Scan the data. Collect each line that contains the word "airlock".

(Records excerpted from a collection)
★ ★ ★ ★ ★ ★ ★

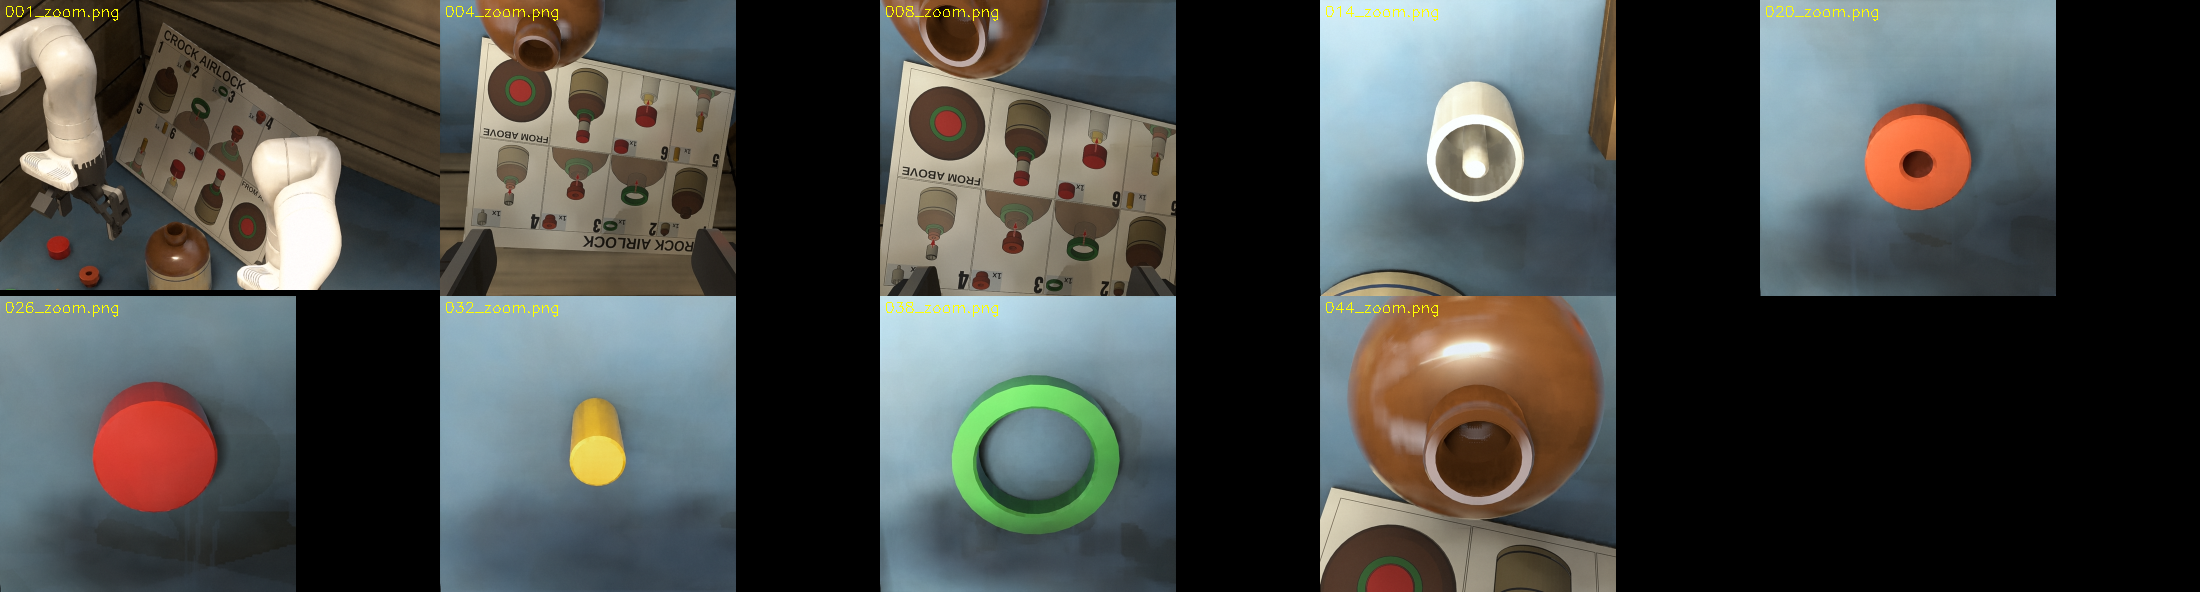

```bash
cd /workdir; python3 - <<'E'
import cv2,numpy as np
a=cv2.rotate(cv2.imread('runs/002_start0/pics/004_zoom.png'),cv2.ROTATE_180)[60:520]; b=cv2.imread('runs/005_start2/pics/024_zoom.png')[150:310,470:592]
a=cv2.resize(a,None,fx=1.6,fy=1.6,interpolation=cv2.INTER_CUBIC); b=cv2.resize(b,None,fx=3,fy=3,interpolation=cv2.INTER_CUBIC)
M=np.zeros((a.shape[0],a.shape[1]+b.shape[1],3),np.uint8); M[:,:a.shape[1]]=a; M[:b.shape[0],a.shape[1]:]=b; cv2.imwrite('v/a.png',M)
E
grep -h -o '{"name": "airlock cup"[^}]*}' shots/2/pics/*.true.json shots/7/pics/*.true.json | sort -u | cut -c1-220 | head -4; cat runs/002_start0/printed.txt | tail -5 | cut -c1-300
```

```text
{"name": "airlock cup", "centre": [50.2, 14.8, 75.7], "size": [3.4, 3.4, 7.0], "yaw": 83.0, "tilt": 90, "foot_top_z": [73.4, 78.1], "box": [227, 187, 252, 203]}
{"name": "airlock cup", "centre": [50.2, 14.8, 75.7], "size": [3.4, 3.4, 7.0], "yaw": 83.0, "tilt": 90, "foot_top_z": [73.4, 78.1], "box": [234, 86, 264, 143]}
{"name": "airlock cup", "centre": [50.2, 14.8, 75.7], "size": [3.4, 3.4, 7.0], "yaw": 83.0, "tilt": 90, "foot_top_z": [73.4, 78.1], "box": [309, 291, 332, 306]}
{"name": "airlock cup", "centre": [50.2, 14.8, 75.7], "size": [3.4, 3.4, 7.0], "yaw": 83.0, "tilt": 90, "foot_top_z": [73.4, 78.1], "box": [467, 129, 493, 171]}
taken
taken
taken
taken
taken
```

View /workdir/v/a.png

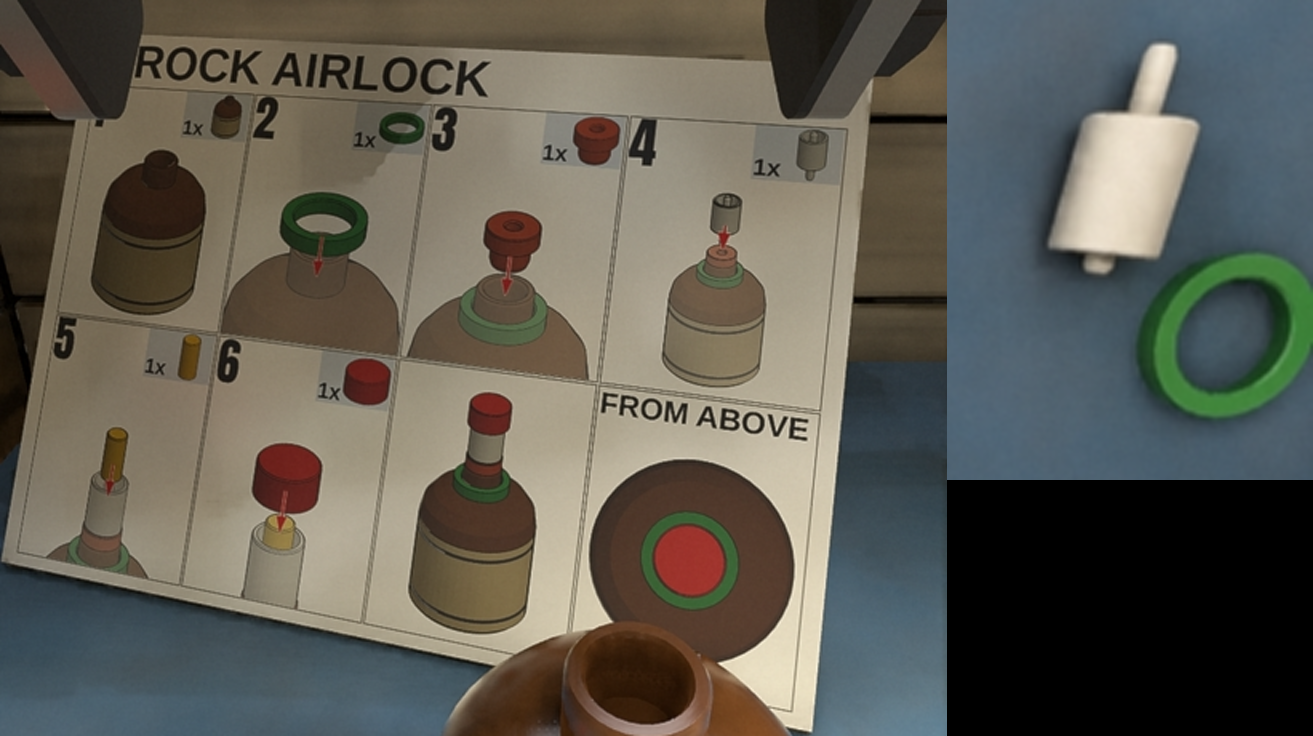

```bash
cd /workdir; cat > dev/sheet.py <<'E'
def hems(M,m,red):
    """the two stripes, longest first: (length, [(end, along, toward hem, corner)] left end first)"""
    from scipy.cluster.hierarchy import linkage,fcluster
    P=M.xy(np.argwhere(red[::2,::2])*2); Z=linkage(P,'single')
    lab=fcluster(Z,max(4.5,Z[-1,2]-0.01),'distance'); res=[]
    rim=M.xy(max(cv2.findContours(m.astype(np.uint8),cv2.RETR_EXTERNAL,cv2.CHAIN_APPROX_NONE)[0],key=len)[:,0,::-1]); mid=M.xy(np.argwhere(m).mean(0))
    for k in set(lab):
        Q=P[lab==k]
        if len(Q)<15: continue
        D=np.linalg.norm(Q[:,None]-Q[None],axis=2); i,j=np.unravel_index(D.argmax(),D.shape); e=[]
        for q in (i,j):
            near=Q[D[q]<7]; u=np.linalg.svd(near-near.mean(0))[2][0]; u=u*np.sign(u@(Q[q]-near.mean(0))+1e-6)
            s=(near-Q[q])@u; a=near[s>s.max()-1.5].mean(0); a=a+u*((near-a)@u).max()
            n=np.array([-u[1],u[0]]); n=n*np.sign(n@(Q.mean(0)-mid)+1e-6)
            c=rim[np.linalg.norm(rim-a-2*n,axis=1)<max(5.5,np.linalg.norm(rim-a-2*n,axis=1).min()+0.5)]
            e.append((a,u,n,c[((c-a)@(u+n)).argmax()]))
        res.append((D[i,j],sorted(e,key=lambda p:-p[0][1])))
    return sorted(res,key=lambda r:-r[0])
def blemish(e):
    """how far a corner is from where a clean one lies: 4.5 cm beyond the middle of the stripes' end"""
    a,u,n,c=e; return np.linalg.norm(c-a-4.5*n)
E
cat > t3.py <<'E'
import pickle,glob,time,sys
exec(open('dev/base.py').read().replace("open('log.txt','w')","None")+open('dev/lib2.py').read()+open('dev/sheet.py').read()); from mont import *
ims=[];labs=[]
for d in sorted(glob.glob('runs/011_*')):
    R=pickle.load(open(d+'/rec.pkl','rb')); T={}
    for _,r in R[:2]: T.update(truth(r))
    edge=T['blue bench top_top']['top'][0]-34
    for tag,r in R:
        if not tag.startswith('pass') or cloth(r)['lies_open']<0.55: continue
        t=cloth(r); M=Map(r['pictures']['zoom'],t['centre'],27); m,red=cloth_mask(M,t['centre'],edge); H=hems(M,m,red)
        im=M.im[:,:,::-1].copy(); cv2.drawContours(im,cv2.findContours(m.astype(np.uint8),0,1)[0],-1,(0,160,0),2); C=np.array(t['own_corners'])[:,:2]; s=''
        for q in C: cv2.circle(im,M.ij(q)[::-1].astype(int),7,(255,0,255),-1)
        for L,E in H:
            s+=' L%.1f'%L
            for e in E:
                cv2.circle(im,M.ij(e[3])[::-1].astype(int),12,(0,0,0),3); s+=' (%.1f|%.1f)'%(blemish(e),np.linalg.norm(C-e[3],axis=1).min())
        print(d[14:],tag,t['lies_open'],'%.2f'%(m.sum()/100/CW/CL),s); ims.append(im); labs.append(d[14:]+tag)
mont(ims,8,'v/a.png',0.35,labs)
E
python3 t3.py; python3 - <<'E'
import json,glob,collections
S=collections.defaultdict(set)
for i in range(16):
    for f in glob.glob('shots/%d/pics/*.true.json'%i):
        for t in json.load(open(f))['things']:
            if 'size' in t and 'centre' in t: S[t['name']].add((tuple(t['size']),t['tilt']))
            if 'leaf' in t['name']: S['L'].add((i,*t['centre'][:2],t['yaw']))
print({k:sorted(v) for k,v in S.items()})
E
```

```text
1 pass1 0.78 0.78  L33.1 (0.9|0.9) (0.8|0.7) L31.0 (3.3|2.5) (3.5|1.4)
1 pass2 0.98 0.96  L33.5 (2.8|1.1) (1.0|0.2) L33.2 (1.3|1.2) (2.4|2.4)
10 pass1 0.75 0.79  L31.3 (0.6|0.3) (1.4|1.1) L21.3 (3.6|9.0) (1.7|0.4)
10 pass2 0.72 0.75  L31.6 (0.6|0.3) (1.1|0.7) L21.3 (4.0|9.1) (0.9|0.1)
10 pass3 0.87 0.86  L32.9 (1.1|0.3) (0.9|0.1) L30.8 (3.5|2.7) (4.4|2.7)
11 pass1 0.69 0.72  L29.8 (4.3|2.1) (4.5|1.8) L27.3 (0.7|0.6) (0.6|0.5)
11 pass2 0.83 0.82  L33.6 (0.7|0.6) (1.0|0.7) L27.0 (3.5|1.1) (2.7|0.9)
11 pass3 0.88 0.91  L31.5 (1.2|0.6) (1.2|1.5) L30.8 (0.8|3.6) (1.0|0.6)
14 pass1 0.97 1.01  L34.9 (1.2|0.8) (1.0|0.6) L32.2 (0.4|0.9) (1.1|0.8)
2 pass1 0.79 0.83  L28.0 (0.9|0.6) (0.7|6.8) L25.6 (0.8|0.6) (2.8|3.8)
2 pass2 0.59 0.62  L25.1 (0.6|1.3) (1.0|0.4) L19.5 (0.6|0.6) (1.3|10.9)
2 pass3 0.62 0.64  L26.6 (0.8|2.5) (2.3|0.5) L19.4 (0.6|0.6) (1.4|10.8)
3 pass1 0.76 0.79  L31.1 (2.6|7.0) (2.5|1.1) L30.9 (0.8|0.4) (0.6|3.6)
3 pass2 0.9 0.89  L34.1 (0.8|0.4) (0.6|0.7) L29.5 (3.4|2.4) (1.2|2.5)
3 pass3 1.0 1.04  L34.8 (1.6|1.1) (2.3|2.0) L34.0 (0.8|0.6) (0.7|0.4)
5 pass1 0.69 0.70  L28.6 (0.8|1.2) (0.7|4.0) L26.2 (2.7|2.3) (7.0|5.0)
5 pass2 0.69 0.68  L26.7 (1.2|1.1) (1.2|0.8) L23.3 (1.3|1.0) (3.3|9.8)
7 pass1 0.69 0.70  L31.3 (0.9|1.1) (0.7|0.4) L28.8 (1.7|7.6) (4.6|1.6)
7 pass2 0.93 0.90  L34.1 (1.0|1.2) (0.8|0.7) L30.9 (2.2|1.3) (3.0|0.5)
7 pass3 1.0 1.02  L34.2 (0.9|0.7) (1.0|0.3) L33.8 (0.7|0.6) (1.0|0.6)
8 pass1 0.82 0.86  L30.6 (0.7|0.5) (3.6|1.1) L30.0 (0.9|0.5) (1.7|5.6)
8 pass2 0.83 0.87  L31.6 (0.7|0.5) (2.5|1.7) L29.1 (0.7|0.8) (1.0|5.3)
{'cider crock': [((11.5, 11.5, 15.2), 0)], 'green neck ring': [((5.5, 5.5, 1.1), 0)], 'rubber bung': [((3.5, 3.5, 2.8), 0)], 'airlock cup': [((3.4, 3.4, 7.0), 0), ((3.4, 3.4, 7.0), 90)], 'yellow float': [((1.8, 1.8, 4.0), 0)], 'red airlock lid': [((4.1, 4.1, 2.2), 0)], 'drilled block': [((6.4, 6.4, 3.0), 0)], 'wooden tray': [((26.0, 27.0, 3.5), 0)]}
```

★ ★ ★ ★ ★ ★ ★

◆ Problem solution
grep -h -o '{"name": "airlock cup"[^}]*}' shots/2/pics/*.true.json shots/7/pics/*.true.json | sort -u | cut -c1-220 | head -4; cat runs/002_start0/printed.txt | tail -5 | cut -c1-300
{"name": "airlock cup", "centre": [50.2, 14.8, 75.7], "size": [3.4, 3.4, 7.0], "yaw": 83.0, "tilt": 90, "foot_top_z": [73.4, 78.1], "box": [227, 187, 252, 203]}
{"name": "airlock cup", "centre": [50.2, 14.8, 75.7], "size": [3.4, 3.4, 7.0], "yaw": 83.0, "tilt": 90, "foot_top_z": [73.4, 78.1], "box": [234, 86, 264, 143]}
{"name": "airlock cup", "centre": [50.2, 14.8, 75.7], "size": [3.4, 3.4, 7.0], "yaw": 83.0, "tilt": 90, "foot_top_z": [73.4, 78.1], "box": [309, 291, 332, 306]}
{"name": "airlock cup", "centre": [50.2, 14.8, 75.7], "size": [3.4, 3.4, 7.0], "yaw": 83.0, "tilt": 90, "foot_top_z": [73.4, 78.1], "box": [467, 129, 493, 171]}
{'cider crock': [((11.5, 11.5, 15.2), 0)], 'green neck ring': [((5.5, 5.5, 1.1), 0)], 'rubber bung': [((3.5, 3.5, 2.8), 0)], 'airlock cup': [((3.4, 3.4, 7.0), 0), ((3.4, 3.4, 7.0), 90)], 'yellow float': [((1.8, 1.8, 4.0), 0)], 'red airlock lid': [((4.1, 4.1, 2.2), 0)], 'drilled block': [((6.4, 6.4, 3.0), 0)], 'wooden tray': [((26.0, 27.0, 3.5), 0)]}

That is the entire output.